RAÍZ Y FRUTO DE LA VIDA CRISTIANA
En la actualidad se habla mucho de autoestima, necesaria para unos mínimos de salud mental; no es sano despreciarse a sí mismo. El Evangelio, con sus conocidas paradojas, es capaz de compaginar autoestima y modestia. Jesús alabó a los sencillos, invitó a sentirse pequeños, pero no despreciables. A nadie acomplejó; más bien fue un portador de salud psíquica al afirmar la dignidad de hijo de Dios que posee todo ser humano.

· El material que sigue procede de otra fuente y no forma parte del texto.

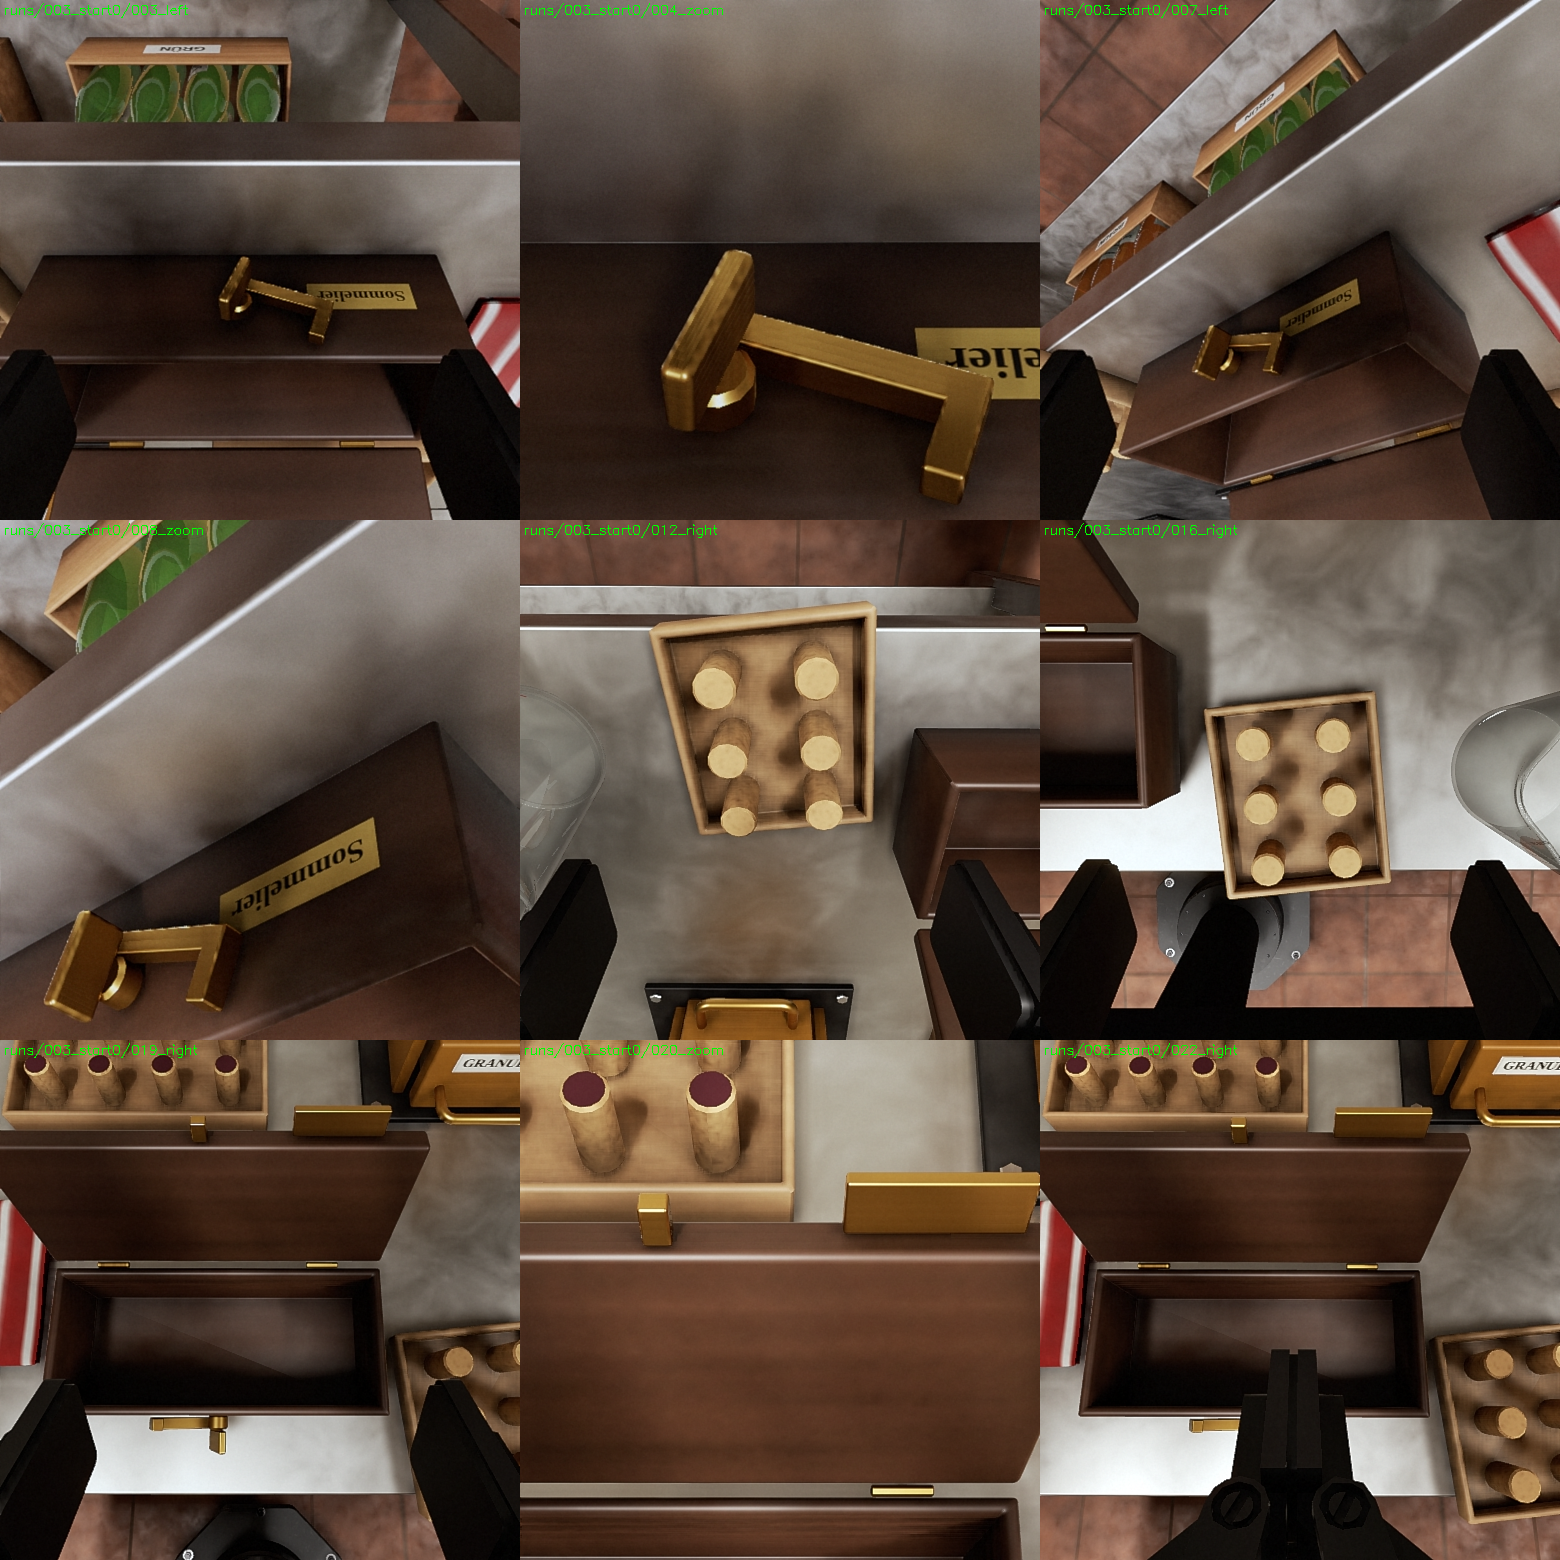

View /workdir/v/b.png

A los pecadores públicos, despreciados y sin esperanza de salvación, les aseguró la acogida recuperación por obra de Dios: “Hoy ha entrado la salvación a esta casa” (Lc 19, 9), dijo refiriéndose a Zaqueo. Y a la mujer encorvada, la curó, incluso trasgrediendo el sábado, porque, siendo una “hija de Abrahán” (Lc 13, 16), no era justo que padeciese un permanente flagelo.
Pero Jesús no enseñó a nadie a fanfarronear ni a ufanarse de nada; contaba con que la persona sana no necesita reconocimiento, como no lo necesitaba él, que, cuando querían proclamarle rey, huía al monte a orar en soledad. Jesús invitaba a reconocer la propia grandeza, de hijos de Abrahán y de hijos de Dios, pero a reconocerla como regalo, no como logro, y, en consecuencia, a vivir humildemente agradecidos al Padre por sus dones.
El P. Claret vivió profundamente la humildad; al verse consagrado obispo y portador de títulos y grandes cruces, escribió acerca de sí mismo: “yo soy un burro malo cargado de joyas”. Pero nunca silenció esas joyas, sino que confesó la grandeza del amor de Dios sobre él: “el Señor se dignó valerse de esta miserable criatura para hacer cosas grandes” (Aut 703). Esta humildad le enseñó a no sentirse con derecho a nada, y, por lo mismo, no alterarse cuando algo no se le diese. La mansedumbre era en él, por tanto, fruto de la humildad, además de elección personal para asemejarse a Jesús.